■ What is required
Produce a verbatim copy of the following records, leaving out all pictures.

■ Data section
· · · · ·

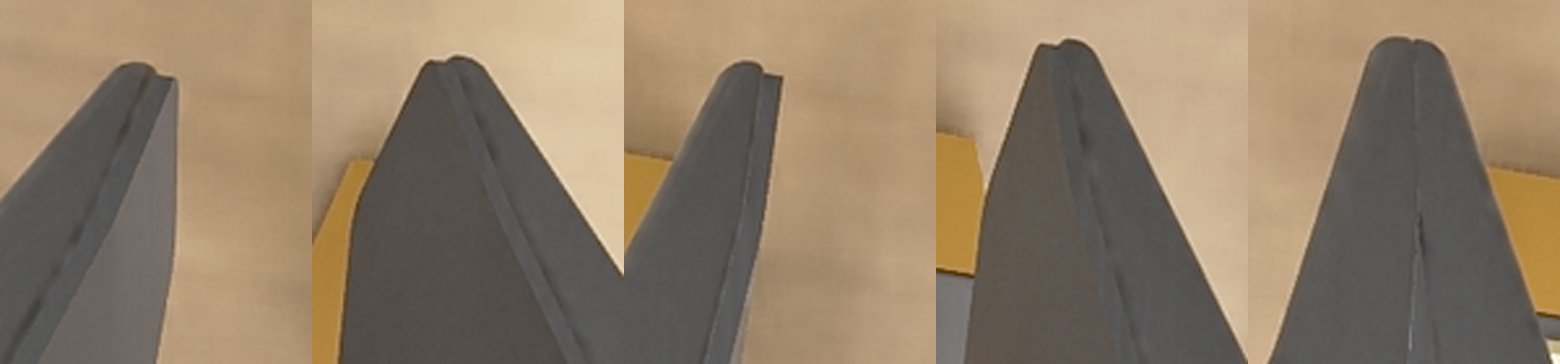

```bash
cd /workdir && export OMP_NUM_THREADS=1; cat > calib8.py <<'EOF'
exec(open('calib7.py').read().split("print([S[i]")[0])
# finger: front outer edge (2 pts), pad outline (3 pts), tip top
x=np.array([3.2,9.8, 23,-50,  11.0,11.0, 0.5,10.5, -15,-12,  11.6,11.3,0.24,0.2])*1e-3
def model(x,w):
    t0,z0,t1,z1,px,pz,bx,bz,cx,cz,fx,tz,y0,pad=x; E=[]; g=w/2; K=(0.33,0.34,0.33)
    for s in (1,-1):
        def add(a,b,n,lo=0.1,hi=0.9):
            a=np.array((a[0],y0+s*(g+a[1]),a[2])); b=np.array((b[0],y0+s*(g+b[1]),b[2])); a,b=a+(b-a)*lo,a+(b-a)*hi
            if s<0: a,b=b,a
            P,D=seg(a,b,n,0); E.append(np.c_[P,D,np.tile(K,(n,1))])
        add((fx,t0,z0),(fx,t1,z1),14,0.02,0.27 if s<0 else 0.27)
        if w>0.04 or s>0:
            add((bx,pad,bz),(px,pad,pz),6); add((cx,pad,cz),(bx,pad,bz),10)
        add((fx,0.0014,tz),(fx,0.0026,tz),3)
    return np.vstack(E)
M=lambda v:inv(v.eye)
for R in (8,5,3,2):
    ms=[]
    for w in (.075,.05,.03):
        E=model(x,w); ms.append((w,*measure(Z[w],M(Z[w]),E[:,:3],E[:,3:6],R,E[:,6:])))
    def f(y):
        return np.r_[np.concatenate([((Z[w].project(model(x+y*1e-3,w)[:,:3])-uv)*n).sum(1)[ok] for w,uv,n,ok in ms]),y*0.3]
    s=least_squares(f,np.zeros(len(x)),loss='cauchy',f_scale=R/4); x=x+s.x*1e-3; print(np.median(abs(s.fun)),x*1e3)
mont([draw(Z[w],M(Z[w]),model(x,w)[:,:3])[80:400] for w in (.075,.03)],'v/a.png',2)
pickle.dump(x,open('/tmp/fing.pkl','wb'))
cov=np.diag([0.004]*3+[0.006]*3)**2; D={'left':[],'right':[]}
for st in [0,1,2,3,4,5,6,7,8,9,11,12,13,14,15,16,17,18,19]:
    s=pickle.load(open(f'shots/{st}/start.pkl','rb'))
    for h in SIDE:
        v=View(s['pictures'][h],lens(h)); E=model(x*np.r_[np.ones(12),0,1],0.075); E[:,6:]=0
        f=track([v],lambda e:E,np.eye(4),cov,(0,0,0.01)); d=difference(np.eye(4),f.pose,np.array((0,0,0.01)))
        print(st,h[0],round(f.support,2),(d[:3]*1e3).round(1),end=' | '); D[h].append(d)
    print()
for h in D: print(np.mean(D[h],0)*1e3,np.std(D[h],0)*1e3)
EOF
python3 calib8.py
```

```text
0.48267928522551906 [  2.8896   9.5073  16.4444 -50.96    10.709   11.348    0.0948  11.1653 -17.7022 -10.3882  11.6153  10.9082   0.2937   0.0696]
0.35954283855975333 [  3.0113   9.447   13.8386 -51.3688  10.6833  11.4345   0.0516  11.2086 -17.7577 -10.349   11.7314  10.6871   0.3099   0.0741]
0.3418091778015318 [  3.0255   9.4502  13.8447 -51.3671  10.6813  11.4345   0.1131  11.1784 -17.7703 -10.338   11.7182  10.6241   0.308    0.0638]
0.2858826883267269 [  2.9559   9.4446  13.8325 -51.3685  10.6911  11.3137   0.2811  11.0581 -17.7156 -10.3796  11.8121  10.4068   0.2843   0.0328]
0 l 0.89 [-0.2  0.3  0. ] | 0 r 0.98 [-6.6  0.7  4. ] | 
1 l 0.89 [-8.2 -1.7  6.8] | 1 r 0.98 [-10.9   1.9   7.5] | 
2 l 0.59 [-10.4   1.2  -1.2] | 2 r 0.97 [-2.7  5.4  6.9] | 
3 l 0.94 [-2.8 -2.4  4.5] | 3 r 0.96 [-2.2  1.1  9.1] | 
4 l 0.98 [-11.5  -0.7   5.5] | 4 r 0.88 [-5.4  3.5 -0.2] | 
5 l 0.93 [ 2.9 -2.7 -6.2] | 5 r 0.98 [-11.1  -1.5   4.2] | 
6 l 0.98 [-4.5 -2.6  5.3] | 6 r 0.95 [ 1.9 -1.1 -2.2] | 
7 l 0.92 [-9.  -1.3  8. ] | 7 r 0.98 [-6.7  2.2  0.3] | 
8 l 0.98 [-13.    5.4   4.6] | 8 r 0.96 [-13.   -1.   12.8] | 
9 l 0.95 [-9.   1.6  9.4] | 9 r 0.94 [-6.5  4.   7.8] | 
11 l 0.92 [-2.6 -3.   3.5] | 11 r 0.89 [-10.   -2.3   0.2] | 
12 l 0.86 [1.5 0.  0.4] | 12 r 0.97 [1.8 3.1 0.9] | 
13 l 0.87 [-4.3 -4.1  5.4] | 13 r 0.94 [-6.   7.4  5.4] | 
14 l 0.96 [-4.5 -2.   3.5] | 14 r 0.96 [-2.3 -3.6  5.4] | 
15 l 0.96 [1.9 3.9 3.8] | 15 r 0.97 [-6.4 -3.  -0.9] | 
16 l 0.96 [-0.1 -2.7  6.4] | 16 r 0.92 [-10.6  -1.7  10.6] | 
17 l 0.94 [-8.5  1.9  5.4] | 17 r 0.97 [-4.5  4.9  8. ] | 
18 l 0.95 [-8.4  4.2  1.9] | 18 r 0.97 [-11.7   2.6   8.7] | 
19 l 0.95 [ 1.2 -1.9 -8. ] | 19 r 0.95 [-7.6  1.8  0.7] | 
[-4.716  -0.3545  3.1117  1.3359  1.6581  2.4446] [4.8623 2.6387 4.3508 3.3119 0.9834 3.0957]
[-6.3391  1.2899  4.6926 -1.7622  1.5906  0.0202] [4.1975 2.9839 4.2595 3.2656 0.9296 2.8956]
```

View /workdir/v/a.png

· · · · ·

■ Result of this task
```bash
cd /workdir && export OMP_NUM_THREADS=1; cat > calib8.py <<'EOF'
exec(open('calib7.py').read().split("print([S[i]")[0])
# finger: front outer edge (2 pts), pad outline (3 pts), tip top
x=np.array([3.2,9.8, 23,-50,  11.0,11.0, 0.5,10.5, -15,-12,  11.6,11.3,0.24,0.2])*1e-3
def model(x,w):
    t0,z0,t1,z1,px,pz,bx,bz,cx,cz,fx,tz,y0,pad=x; E=[]; g=w/2; K=(0.33,0.34,0.33)
    for s in (1,-1):
        def add(a,b,n,lo=0.1,hi=0.9):
            a=np.array((a[0],y0+s*(g+a[1]),a[2])); b=np.array((b[0],y0+s*(g+b[1]),b[2])); a,b=a+(b-a)*lo,a+(b-a)*hi
            if s<0: a,b=b,a
            P,D=seg(a,b,n,0); E.append(np.c_[P,D,np.tile(K,(n,1))])
        add((fx,t0,z0),(fx,t1,z1),14,0.02,0.27 if s<0 else 0.27)
        if w>0.04 or s>0:
            add((bx,pad,bz),(px,pad,pz),6); add((cx,pad,cz),(bx,pad,bz),10)
        add((fx,0.0014,tz),(fx,0.0026,tz),3)
    return np.vstack(E)
M=lambda v:inv(v.eye)
for R in (8,5,3,2):
    ms=[]
    for w in (.075,.05,.03):
        E=model(x,w); ms.append((w,*measure(Z[w],M(Z[w]),E[:,:3],E[:,3:6],R,E[:,6:])))
    def f(y):
        return np.r_[np.concatenate([((Z[w].project(model(x+y*1e-3,w)[:,:3])-uv)*n).sum(1)[ok] for w,uv,n,ok in ms]),y*0.3]
    s=least_squares(f,np.zeros(len(x)),loss='cauchy',f_scale=R/4); x=x+s.x*1e-3; print(np.median(abs(s.fun)),x*1e3)
mont([draw(Z[w],M(Z[w]),model(x,w)[:,:3])[80:400] for w in (.075,.03)],'v/a.png',2)
pickle.dump(x,open('/tmp/fing.pkl','wb'))
cov=np.diag([0.004]*3+[0.006]*3)**2; D={'left':[],'right':[]}
for st in [0,1,2,3,4,5,6,7,8,9,11,12,13,14,15,16,17,18,19]:
    s=pickle.load(open(f'shots/{st}/start.pkl','rb'))
    for h in SIDE:
        v=View(s['pictures'][h],lens(h)); E=model(x*np.r_[np.ones(12),0,1],0.075); E[:,6:]=0
        f=track([v],lambda e:E,np.eye(4),cov,(0,0,0.01)); d=difference(np.eye(4),f.pose,np.array((0,0,0.01)))
        print(st,h[0],round(f.support,2),(d[:3]*1e3).round(1),end=' | '); D[h].append(d)
    print()
for h in D: print(np.mean(D[h],0)*1e3,np.std(D[h],0)*1e3)
EOF
python3 calib8.py
```

```text
0.48267928522551906 [  2.8896   9.5073  16.4444 -50.96    10.709   11.348    0.0948  11.1653 -17.7022 -10.3882  11.6153  10.9082   0.2937   0.0696]
0.35954283855975333 [  3.0113   9.447   13.8386 -51.3688  10.6833  11.4345   0.0516  11.2086 -17.7577 -10.349   11.7314  10.6871   0.3099   0.0741]
0.3418091778015318 [  3.0255   9.4502  13.8447 -51.3671  10.6813  11.4345   0.1131  11.1784 -17.7703 -10.338   11.7182  10.6241   0.308    0.0638]
0.2858826883267269 [  2.9559   9.4446  13.8325 -51.3685  10.6911  11.3137   0.2811  11.0581 -17.7156 -10.3796  11.8121  10.4068   0.2843   0.0328]
0 l 0.89 [-0.2  0.3  0. ] | 0 r 0.98 [-6.6  0.7  4. ] | 
1 l 0.89 [-8.2 -1.7  6.8] | 1 r 0.98 [-10.9   1.9   7.5] | 
2 l 0.59 [-10.4   1.2  -1.2] | 2 r 0.97 [-2.7  5.4  6.9] | 
3 l 0.94 [-2.8 -2.4  4.5] | 3 r 0.96 [-2.2  1.1  9.1] | 
4 l 0.98 [-11.5  -0.7   5.5] | 4 r 0.88 [-5.4  3.5 -0.2] | 
5 l 0.93 [ 2.9 -2.7 -6.2] | 5 r 0.98 [-11.1  -1.5   4.2] | 
6 l 0.98 [-4.5 -2.6  5.3] | 6 r 0.95 [ 1.9 -1.1 -2.2] | 
7 l 0.92 [-9.  -1.3  8. ] | 7 r 0.98 [-6.7  2.2  0.3] | 
8 l 0.98 [-13.    5.4   4.6] | 8 r 0.96 [-13.   -1.   12.8] | 
9 l 0.95 [-9.   1.6  9.4] | 9 r 0.94 [-6.5  4.   7.8] | 
11 l 0.92 [-2.6 -3.   3.5] | 11 r 0.89 [-10.   -2.3   0.2] | 
12 l 0.86 [1.5 0.  0.4] | 12 r 0.97 [1.8 3.1 0.9] | 
13 l 0.87 [-4.3 -4.1  5.4] | 13 r 0.94 [-6.   7.4  5.4] | 
14 l 0.96 [-4.5 -2.   3.5] | 14 r 0.96 [-2.3 -3.6  5.4] | 
15 l 0.96 [1.9 3.9 3.8] | 15 r 0.97 [-6.4 -3.  -0.9] | 
16 l 0.96 [-0.1 -2.7  6.4] | 16 r 0.92 [-10.6  -1.7  10.6] | 
17 l 0.94 [-8.5  1.9  5.4] | 17 r 0.97 [-4.5  4.9  8. ] | 
18 l 0.95 [-8.4  4.2  1.9] | 18 r 0.97 [-11.7   2.6   8.7] | 
19 l 0.95 [ 1.2 -1.9 -8. ] | 19 r 0.95 [-7.6  1.8  0.7] | 
[-4.716  -0.3545  3.1117  1.3359  1.6581  2.4446] [4.8623 2.6387 4.3508 3.3119 0.9834 3.0957]
[-6.3391  1.2899  4.6926 -1.7622  1.5906  0.0202] [4.1975 2.9839 4.2595 3.2656 0.9296 2.8956]
```

View /workdir/v/a.png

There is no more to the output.